Re: ElecHead Zaps Mega Man-Inspired Puzzle Platforming Onto Switch This Summer
The best from the showcase. Just from the trailer alone the mechanics seem polished and fun. And the retro art style may be cliché at this point, but when it fits the material, it fits. And it certainly fits here. Really excited to try it out.
Re: Zelda: Ocarina Of Time Is Finally Part Of The Video Game Hall Of Fame
@BTB20
Sort of. I was just poking fun at the obsession with "datedness" in videogame criticism. To me, "datedness" is a neutral term. All games are products of their time. If you think about it, there's a lot about Breath of the Wild that is pure 2010s, whether it's the open-world-with-towers concept, the prevalence of repeated enemies and samey-looking ruins to pad out the landscape, the simplistic sidequest design, and the somewhat uninspiring main quest narrative.
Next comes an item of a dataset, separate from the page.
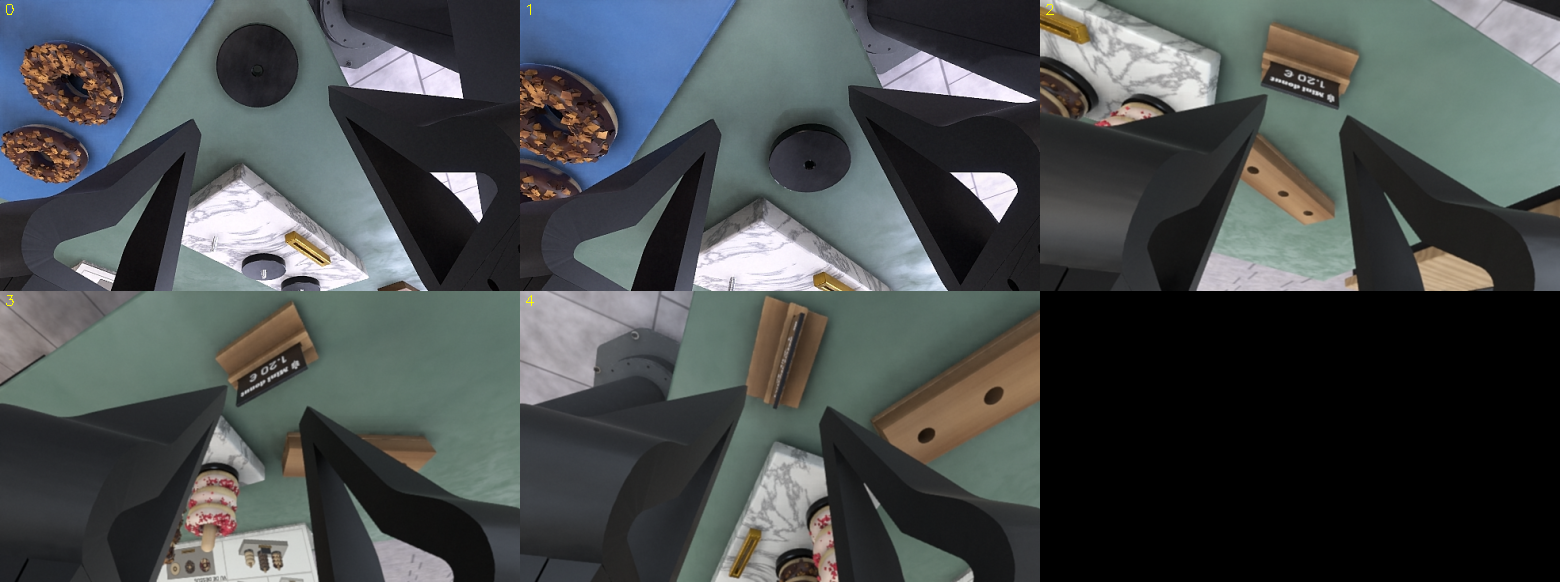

These are all common issues in modern open-worlders, even the best ones. We may not call Breath of the Wild "dated" just yet because it's still relatively close to the date we're living in, but we will in 2030. And you could say the same thing about Ocarina of Time being very much a late 1990s 3D game. But where does that leave us? Are you really doing justice to Breath of the Wild's immersive, sweeping overworld exploration, ambience, and physics system? Or Ocarina of Time's incredibly consistent succession of memorable dungeons and vibes? I think understanding a game's context and date of release is important, sure, but ultimately the art, the heart of the game, the experience it gives you, that's where it's at, that's what matters.
Re: Zelda: Ocarina Of Time Is Finally Part Of The Video Game Hall Of Fame
@Not_Soos
Um, they're not throwing shade. They're just pointing out that Ocarina of Time is, like, important. In a long-lasting kind of way. You know, like the millennia-spanning Bible. I'd have gone with something like "the Citizen Kane of videogames" myself, but I'm not Flint.
Re: Zelda: Ocarina Of Time Is Finally Part Of The Video Game Hall Of Fame
Ocarina of Time has aged better than Breath of the Wild.
Yeah, I know, clickbait title. But I'm tired of the "hasn't aged well" discourse. Played it last year, twice. Still rocks. Definitely plays like a late 90s game. Because it is.
Re: Random: WWE's Stone Cold Steve Austin Says Breath Of The Wild Is The Best Zelda Game
An acceptable choice. Frankly, it's hard to pick just one. All the mainline games bring something to the table. Breath of the Wild is tied with Ocarina for me, even though they're basically opposites. (What Ocarina does well is what Breath doesn't, and viceversa). I'd only place A Link to the Past and Majora's Mask above those.
Re: Altus Releases 'Accolades' Trailer For 13 Sentinels: Aegis Rim
I know I'm getting this. It's just a matter of when.
Re: Reggie Thought Game Boy Micro Was "A Nonstarter" But Was "Forced" To Launch It
@Lordplops
No, silos is right. It's extremely common business-speak for teams working in relative isolation and not communicating with each other.
Re: Rumour: Could Switch Get Zelda: Wind Waker And Twilight Princess This Year?
We've been burned by this prediction a million times already. I think there's a good chance, with no Zelda game coming out this year. I'm interested, at any rate: Twilight Princess is the only mainline non-portable Zelda (except Zelda 2) that I've yet to play all the way through. And as it's my favorite franchise, I'd like to complete it.
Re: Review: Layer Section & Galactic Attack S-Tribute - A Solid Switch Port For An Epic Space Shmup
This looks grand. I'll probably get it. Most of the shooters I love — whether that's Ikaruga or Star Fox 64 — go heavy on the cinematic flair, and if that's this game's strong point, then I'm in.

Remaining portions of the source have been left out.